Skip and my dad again glanced at each other. Is he for real? These footprints were theirs, laid down just hours before!

They followed Ed some distance, circling around the campsite as he followed the tracks in the snow.

“Whoa!” he exclaimed. “The first set of tracks have been joined by another set. Now there’s a whole bunch of hunters out here!”

He was serious. He didn’t seem to realize he had been following their own trail and had now come upon their own second set.

“Listen, Ed, with all these other hunters out here, we’d rather not take the chance of getting shot. We’re going to just go back to camp and wait until the train comes back from Fairbanks. You go ahead and bag a moose if you want to.”

With that, dad and my brother headed back to the lean-to.

Ed stomped around some more, all the while mumbling to himself in a loud whisper. When he finally arrived back at the camp he was again cold and hungry.
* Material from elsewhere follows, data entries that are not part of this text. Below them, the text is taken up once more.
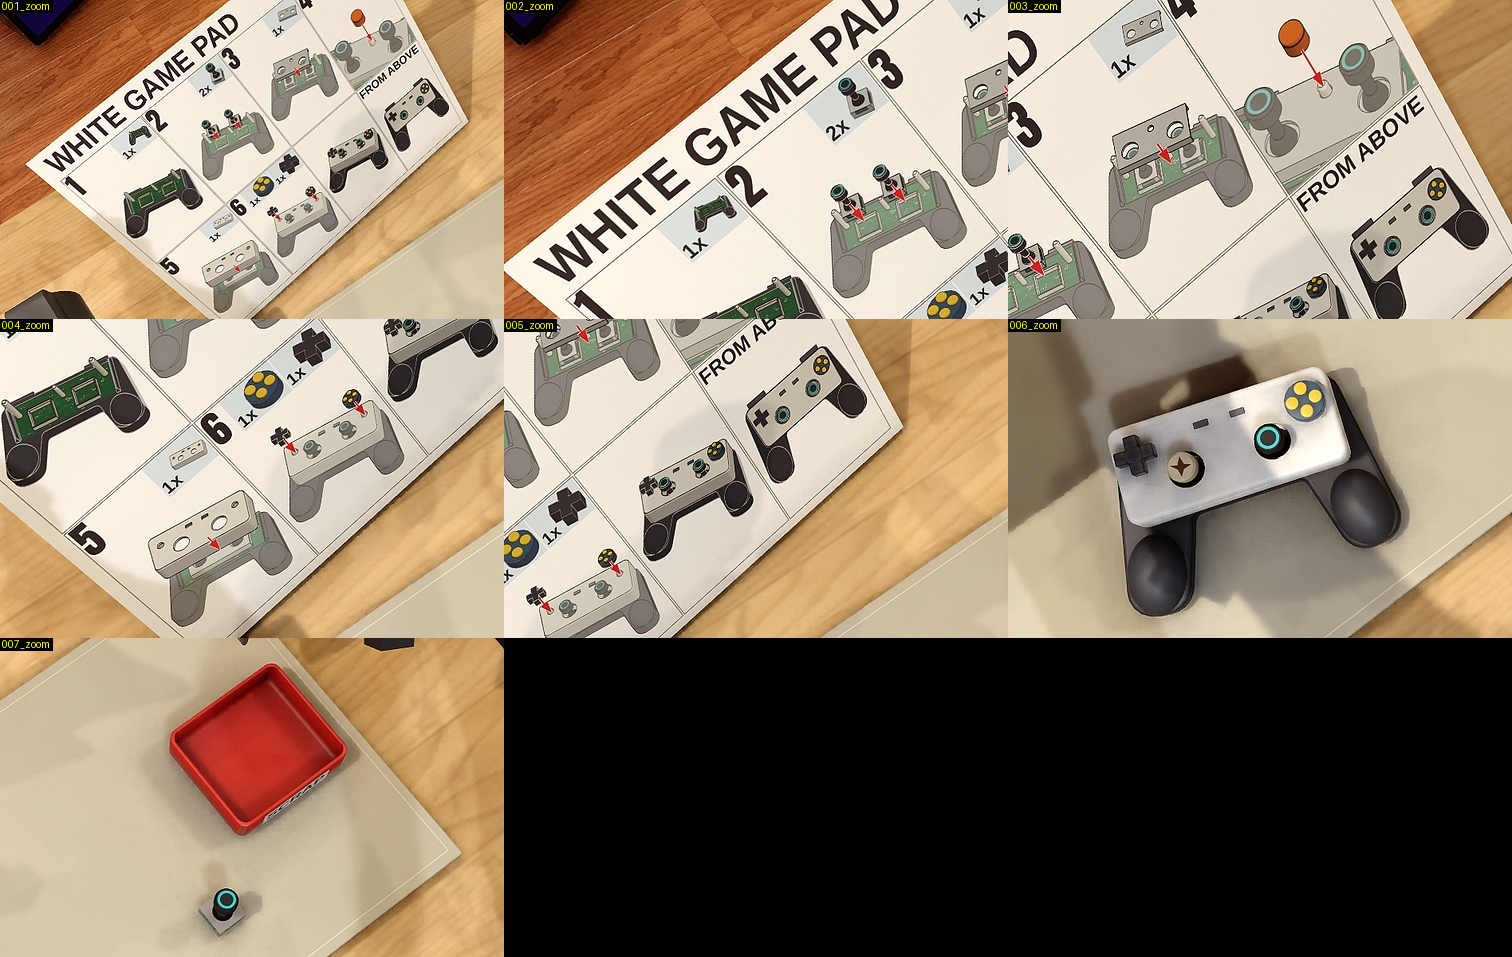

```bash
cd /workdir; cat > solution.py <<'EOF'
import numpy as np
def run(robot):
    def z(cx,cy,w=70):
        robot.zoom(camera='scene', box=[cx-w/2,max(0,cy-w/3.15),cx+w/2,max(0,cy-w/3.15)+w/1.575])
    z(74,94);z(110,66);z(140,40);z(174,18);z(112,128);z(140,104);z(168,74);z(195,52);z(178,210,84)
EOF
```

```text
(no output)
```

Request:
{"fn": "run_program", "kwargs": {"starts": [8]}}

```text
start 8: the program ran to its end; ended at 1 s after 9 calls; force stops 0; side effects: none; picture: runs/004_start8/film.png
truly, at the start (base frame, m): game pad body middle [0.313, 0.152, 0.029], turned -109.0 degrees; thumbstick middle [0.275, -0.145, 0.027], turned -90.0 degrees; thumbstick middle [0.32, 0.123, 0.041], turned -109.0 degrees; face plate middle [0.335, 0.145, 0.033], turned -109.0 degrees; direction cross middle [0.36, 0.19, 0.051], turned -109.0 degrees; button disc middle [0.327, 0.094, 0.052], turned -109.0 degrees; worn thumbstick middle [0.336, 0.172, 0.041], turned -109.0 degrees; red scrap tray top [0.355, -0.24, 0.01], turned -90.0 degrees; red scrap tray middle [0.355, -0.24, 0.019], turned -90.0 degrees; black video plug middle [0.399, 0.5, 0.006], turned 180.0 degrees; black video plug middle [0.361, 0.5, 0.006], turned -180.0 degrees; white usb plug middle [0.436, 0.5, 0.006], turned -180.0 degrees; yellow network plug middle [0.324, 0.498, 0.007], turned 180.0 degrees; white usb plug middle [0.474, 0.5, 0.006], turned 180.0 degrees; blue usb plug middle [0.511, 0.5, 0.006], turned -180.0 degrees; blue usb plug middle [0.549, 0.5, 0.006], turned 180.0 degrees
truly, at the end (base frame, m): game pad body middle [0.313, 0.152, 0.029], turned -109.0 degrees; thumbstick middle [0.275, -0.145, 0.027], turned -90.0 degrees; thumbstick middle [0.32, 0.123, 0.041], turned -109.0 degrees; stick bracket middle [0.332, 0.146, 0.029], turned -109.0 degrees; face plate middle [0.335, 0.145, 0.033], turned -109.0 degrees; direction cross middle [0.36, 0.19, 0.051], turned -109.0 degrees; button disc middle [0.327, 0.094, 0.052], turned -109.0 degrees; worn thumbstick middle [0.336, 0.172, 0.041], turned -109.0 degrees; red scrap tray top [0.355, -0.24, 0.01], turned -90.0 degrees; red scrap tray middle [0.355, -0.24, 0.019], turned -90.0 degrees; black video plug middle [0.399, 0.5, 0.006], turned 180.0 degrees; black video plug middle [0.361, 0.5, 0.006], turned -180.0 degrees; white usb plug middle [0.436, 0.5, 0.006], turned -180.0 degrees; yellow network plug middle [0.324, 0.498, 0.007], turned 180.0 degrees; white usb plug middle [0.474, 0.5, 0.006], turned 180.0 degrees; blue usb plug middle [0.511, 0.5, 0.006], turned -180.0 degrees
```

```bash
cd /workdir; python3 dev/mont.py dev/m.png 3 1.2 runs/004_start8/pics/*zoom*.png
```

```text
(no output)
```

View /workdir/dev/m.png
“Couldn’t find any berries. Moose must have eaten them all.” Again, he was offered and accepted with mumbled thanks the food from the packs of his fellow hunters.

On the third day they agreed it was time for all of them to head back to the tracks to catch the Anchorage-bound train. Ed had had enough being cold and hungry.

They caught the train and after they were settled into their seats my dad asked Ed about his hunting experience in Tennessee and Alaska. His answer was not wholly unexpected.

With his eyes downcast and his voice low, he told them his story. “Pop could do anything. He hunted and fished. He made fires by rubbing sticks or something and ate berries and things. I wasn’t too good at camping so I never went with him. But he’d always go, with his buddies, and always tell me about their trips. Mary and I never went hunting, but she thinks I’ve been going for a lot of years.

I bought all the heads and stuffed animals you seen at my place – she thinks I caught them all. I was so sure I could just do all the things Pop had done but none of it worked out.”

He was obviously distressed. My dad wondered if it had ever occurred to Ed that maybe his pop had never been hunting like he’d said, or started a fire without matches, or lived off the land.

Because that’s exactly what it seemed like.











(Photo from author’s collection)

c. 1954-55. Taken with my Kodak box camera, this is Wasilla Lake, as viewed from our

two lots. To left of the view, perhaps a mile away, is the town of Wasilla. To the right,

just several lots away, is the home of the Blacks.